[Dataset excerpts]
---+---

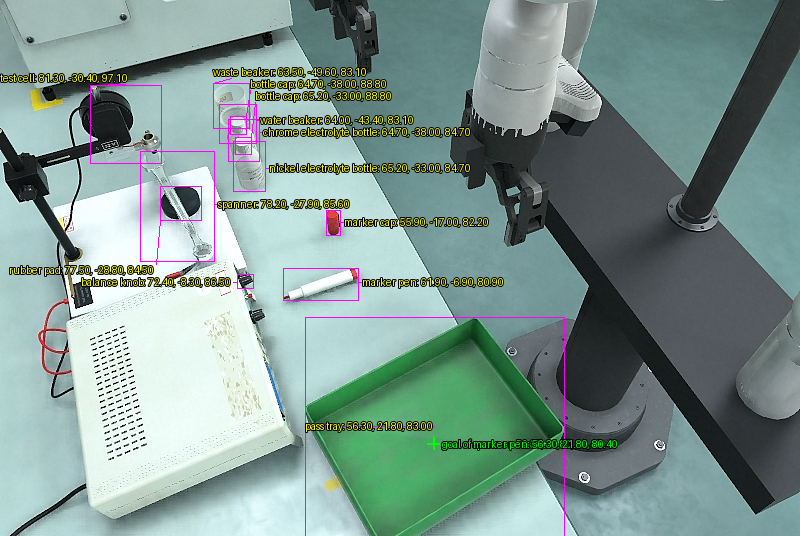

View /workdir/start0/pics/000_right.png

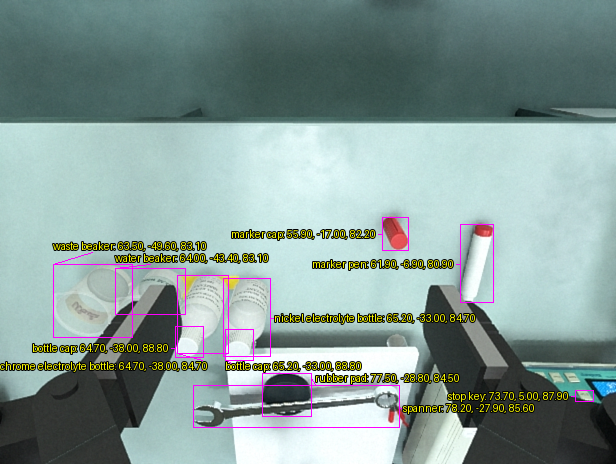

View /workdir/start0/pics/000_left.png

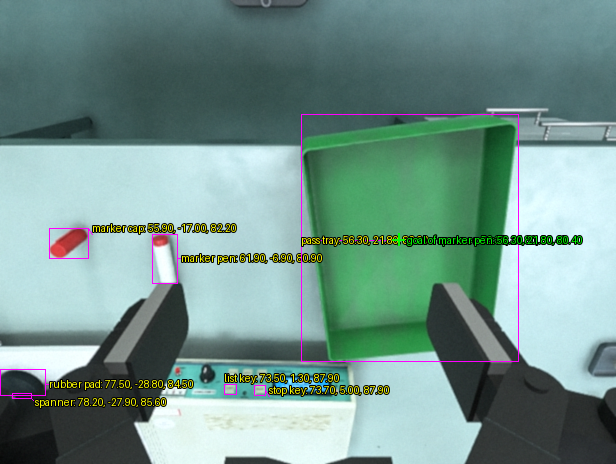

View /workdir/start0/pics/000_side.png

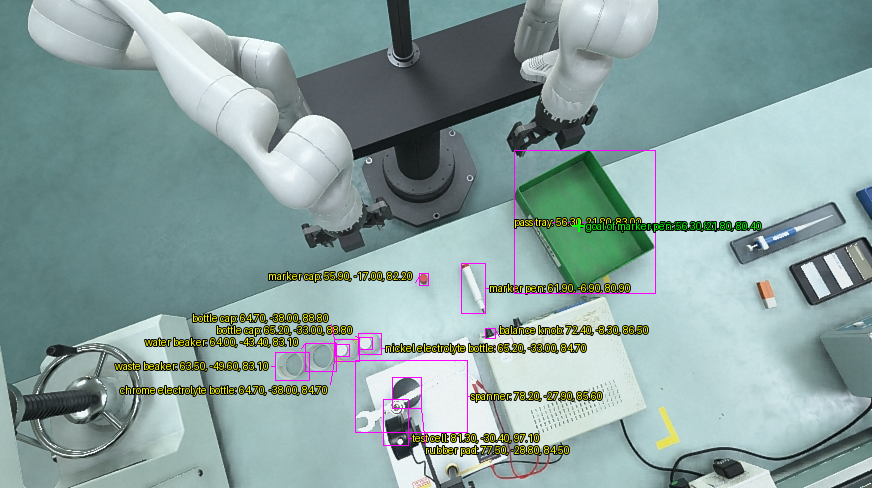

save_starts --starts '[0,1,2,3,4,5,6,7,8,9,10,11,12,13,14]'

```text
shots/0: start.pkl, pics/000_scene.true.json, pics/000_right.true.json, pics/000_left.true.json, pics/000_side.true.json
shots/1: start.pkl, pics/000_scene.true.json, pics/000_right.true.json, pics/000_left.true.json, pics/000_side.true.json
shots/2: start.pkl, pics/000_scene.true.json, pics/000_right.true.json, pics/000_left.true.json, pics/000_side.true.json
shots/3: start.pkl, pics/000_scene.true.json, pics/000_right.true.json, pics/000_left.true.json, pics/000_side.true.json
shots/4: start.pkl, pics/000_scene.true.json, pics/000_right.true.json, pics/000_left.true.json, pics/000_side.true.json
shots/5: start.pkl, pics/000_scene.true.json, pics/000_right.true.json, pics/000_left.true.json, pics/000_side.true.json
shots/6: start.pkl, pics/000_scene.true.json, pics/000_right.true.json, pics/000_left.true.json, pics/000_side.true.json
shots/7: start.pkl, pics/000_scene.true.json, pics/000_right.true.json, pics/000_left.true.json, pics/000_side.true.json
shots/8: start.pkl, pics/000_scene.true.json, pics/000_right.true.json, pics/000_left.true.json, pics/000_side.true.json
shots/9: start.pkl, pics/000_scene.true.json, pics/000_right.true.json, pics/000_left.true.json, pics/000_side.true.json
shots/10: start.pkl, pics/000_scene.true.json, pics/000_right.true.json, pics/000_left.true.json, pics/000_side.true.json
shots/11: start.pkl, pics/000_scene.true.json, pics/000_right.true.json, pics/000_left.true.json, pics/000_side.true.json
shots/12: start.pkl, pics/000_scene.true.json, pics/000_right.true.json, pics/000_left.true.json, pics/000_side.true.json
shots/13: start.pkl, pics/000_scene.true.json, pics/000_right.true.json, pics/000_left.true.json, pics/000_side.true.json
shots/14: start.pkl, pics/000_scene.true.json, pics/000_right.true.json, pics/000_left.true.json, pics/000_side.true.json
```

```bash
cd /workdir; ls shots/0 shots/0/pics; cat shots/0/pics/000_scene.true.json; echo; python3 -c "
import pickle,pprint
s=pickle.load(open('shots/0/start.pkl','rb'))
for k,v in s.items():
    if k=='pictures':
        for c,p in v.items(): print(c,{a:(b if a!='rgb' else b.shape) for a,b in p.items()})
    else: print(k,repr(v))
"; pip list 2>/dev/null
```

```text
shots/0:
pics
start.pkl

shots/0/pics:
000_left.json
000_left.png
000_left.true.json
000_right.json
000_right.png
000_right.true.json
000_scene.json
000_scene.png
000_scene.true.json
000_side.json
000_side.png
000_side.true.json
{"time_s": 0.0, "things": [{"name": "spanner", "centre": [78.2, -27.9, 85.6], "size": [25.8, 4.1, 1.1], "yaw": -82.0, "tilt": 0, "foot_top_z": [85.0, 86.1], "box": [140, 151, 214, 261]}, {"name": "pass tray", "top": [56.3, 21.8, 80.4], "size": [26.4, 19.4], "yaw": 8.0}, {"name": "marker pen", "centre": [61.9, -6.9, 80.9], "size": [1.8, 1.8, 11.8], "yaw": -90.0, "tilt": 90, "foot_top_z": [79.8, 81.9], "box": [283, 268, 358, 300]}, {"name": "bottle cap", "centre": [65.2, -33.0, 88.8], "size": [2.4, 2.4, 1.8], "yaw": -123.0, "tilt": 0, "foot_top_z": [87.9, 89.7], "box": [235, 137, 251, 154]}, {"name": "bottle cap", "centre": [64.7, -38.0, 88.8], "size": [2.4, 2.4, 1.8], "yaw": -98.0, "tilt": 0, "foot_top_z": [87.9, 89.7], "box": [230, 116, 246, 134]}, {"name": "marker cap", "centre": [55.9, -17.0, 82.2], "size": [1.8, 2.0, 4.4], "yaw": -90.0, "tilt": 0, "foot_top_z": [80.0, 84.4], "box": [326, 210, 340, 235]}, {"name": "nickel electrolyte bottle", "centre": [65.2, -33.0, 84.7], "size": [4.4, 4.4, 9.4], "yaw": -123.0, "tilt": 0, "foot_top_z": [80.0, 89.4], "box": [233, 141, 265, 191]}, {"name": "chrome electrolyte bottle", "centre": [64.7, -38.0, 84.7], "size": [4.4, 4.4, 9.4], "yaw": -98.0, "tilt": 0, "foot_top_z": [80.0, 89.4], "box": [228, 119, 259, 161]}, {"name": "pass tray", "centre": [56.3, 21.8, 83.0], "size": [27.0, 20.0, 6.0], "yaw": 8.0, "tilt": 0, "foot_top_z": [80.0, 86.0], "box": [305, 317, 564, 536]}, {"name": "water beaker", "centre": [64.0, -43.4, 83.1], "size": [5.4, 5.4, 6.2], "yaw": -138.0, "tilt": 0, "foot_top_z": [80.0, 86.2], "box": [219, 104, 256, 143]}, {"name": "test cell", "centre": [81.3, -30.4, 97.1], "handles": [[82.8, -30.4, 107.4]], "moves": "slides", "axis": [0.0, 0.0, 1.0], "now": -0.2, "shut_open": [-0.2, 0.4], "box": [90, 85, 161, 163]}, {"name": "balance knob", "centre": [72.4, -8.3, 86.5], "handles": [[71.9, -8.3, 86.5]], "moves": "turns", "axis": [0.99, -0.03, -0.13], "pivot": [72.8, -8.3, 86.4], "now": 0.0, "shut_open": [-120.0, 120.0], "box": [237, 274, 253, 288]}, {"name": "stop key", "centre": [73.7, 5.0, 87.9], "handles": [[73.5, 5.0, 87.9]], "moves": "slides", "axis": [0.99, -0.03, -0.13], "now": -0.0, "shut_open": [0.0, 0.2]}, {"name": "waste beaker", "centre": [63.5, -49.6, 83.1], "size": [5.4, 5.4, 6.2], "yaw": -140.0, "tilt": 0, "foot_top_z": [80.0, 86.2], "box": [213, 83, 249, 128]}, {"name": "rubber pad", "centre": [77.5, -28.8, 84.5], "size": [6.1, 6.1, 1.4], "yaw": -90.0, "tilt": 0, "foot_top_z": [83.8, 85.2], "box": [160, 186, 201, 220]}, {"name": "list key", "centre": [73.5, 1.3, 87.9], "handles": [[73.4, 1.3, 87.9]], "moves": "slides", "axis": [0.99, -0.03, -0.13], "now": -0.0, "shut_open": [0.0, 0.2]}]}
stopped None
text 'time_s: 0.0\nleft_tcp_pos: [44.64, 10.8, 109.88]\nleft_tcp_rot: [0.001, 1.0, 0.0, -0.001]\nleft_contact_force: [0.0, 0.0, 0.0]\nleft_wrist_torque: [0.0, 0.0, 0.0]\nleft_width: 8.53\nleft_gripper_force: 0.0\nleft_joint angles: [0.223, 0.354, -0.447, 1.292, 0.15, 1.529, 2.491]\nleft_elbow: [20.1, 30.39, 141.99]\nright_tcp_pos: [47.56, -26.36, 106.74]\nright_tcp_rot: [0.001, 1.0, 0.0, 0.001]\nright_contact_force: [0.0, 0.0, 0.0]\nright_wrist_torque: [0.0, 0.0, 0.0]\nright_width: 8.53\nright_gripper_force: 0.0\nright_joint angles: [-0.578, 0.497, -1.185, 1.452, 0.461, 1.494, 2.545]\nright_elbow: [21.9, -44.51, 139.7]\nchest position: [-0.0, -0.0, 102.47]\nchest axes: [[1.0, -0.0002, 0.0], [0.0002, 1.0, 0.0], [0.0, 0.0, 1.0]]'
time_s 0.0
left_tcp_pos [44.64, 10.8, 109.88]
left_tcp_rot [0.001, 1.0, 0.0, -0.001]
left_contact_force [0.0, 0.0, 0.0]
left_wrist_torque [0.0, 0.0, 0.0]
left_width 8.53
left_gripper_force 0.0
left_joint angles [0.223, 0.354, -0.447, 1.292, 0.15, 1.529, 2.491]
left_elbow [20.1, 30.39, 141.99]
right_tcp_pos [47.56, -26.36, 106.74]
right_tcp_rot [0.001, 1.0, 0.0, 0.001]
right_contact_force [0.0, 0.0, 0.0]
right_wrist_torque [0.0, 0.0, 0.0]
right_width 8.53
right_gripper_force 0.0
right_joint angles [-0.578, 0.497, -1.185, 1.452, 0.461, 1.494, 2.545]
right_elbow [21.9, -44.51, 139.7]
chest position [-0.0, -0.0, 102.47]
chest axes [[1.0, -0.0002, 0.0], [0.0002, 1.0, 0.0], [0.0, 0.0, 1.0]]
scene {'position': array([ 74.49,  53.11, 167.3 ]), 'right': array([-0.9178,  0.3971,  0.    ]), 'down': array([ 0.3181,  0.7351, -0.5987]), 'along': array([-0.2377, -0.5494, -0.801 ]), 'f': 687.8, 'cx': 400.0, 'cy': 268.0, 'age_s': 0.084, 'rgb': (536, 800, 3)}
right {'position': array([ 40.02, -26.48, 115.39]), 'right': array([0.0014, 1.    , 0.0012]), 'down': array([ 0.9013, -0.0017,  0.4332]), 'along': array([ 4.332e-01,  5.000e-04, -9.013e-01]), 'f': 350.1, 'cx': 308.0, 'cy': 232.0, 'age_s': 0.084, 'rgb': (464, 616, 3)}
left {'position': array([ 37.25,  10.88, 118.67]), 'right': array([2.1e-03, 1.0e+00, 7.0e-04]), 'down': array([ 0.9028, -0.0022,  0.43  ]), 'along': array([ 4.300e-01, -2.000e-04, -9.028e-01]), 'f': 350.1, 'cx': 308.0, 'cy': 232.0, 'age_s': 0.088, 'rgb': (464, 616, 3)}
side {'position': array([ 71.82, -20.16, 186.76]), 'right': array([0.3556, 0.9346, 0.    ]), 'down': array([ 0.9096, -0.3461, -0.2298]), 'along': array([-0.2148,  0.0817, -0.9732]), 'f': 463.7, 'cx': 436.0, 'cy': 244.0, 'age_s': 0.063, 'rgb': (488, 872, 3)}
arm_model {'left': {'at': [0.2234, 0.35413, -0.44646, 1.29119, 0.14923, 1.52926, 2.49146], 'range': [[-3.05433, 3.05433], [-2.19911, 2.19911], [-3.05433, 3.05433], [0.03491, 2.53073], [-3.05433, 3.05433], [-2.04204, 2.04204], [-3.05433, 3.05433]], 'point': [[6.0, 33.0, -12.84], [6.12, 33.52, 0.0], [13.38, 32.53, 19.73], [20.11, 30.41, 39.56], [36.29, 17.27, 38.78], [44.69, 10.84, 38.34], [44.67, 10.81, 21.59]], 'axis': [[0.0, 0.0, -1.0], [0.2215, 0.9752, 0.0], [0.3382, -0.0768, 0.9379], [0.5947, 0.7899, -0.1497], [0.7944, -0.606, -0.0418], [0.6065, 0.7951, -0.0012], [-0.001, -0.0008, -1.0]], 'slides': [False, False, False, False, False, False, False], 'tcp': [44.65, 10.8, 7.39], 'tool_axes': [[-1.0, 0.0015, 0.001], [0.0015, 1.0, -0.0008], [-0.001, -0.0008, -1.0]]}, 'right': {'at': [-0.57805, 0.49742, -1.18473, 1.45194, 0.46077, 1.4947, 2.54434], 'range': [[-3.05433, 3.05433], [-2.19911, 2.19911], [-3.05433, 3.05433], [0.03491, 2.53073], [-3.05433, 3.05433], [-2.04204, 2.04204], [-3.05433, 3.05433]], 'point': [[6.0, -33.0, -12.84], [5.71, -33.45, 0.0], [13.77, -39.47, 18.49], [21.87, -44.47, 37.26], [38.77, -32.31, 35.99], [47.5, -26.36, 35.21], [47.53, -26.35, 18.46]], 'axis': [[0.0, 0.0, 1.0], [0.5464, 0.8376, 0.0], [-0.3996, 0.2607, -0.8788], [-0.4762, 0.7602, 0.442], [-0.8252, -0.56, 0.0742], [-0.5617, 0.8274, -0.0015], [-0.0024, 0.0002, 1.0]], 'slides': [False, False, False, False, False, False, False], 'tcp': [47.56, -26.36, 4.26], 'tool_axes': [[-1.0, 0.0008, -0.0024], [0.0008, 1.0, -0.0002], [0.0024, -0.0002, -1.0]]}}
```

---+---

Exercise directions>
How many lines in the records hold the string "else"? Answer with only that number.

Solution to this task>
2